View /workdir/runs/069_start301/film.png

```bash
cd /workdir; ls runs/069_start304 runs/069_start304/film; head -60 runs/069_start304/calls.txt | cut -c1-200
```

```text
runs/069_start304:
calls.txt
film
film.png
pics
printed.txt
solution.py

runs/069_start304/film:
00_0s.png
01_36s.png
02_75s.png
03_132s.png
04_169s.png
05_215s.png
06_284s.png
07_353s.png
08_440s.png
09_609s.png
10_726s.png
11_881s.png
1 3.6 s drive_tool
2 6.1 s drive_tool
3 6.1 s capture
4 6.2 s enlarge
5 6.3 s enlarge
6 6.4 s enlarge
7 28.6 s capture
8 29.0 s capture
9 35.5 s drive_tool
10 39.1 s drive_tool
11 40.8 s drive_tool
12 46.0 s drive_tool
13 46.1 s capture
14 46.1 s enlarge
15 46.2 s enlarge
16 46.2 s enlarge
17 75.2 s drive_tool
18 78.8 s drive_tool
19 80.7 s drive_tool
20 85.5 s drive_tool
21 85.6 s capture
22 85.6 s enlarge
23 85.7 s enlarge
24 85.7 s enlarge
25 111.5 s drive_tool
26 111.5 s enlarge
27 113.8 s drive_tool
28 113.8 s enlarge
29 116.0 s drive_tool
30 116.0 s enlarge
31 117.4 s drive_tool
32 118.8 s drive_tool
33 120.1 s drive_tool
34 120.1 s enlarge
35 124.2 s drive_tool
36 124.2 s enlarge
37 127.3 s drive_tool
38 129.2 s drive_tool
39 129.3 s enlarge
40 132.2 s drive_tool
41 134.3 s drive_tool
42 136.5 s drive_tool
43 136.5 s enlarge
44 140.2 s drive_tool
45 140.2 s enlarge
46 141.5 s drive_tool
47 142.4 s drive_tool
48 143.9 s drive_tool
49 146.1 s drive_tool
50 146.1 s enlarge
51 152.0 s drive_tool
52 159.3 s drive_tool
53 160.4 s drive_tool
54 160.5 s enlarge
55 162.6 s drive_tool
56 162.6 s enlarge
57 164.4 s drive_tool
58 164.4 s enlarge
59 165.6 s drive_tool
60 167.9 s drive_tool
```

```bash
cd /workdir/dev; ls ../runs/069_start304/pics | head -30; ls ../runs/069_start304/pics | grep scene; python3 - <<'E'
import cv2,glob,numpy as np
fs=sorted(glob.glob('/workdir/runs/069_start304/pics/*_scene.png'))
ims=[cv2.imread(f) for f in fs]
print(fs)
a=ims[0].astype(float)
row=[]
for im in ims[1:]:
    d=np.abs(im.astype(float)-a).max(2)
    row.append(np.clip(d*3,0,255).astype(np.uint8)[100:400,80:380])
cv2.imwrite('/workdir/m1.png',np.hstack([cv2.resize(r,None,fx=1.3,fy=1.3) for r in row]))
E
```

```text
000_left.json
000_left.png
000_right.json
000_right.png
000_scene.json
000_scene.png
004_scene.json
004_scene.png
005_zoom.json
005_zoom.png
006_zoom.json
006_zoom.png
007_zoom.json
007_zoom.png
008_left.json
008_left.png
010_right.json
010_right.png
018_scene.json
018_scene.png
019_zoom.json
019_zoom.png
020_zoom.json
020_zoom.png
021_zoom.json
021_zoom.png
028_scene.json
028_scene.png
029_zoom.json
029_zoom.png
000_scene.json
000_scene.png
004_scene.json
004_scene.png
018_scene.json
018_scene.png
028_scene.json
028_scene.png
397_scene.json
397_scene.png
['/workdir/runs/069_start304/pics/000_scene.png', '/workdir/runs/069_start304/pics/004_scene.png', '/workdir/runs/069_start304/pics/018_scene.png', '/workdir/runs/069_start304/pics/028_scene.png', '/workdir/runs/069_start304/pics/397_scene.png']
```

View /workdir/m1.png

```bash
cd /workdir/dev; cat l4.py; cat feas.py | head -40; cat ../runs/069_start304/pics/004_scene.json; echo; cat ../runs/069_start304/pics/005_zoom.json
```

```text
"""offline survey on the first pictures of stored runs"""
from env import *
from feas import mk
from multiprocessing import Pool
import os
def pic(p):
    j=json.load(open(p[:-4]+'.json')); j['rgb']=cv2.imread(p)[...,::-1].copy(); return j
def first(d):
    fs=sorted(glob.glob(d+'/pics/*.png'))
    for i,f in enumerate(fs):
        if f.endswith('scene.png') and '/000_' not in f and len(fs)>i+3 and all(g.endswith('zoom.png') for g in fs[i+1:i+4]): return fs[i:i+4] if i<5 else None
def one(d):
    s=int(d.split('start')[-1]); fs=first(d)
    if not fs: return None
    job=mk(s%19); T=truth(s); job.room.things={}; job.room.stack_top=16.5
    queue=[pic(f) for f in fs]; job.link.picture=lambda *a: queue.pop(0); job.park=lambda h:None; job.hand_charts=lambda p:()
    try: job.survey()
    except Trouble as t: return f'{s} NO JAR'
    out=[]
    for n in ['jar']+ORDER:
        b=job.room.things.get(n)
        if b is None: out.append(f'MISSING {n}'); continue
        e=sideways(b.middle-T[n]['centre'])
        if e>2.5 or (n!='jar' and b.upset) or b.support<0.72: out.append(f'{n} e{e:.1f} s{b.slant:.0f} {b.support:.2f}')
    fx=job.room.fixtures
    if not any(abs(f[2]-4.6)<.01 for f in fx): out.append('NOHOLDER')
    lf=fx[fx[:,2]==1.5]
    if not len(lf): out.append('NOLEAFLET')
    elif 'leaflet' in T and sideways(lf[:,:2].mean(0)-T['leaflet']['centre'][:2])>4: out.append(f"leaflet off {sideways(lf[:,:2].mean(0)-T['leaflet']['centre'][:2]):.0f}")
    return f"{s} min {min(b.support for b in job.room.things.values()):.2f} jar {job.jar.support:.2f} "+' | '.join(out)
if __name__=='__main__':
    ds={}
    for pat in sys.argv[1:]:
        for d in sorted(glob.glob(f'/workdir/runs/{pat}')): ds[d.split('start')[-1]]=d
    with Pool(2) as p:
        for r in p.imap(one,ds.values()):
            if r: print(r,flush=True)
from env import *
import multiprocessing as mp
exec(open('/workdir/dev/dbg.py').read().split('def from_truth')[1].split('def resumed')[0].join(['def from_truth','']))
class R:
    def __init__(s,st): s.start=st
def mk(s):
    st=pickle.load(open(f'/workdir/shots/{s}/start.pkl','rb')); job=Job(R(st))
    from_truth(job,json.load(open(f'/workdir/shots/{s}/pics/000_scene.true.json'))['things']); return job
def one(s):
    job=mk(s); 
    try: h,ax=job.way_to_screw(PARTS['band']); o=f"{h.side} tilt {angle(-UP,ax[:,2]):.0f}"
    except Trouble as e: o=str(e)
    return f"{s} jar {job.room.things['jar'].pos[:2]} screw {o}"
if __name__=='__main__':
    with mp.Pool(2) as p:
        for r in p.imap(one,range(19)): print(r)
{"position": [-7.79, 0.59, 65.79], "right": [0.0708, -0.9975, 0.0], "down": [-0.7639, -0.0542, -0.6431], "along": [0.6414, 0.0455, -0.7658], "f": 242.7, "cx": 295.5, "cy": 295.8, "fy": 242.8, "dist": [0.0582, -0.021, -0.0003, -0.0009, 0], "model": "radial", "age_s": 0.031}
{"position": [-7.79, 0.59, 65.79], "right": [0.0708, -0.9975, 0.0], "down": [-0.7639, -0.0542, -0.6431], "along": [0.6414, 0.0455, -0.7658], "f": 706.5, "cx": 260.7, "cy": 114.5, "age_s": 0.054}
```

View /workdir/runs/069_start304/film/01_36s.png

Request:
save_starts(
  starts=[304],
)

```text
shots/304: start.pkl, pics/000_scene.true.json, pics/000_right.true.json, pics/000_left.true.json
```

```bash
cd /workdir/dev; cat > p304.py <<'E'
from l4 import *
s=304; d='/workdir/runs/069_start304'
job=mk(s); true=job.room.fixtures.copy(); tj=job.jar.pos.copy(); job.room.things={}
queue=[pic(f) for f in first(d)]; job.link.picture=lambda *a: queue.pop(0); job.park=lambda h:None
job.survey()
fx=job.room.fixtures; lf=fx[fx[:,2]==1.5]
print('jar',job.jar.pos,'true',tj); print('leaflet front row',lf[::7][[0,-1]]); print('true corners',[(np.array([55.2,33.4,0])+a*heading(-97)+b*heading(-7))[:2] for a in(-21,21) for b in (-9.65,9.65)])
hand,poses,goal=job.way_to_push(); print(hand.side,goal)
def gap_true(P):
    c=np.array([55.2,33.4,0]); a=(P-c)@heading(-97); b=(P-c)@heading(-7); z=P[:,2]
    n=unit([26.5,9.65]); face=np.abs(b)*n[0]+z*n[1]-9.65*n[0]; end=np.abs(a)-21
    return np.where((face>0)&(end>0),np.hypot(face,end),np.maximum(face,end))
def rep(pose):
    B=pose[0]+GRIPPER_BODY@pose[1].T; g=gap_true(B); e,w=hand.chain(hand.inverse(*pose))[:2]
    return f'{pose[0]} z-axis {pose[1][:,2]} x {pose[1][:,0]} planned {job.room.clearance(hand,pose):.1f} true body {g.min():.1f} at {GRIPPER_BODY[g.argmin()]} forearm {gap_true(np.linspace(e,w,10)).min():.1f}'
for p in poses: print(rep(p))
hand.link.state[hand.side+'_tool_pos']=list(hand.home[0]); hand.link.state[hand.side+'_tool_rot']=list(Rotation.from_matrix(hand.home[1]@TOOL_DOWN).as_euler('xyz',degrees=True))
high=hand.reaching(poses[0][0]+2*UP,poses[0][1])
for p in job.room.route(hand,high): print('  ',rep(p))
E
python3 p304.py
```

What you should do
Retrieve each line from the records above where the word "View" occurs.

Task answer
View /workdir/runs/069_start301/film.png
View /workdir/m1.png
View /workdir/runs/069_start304/film/01_36s.png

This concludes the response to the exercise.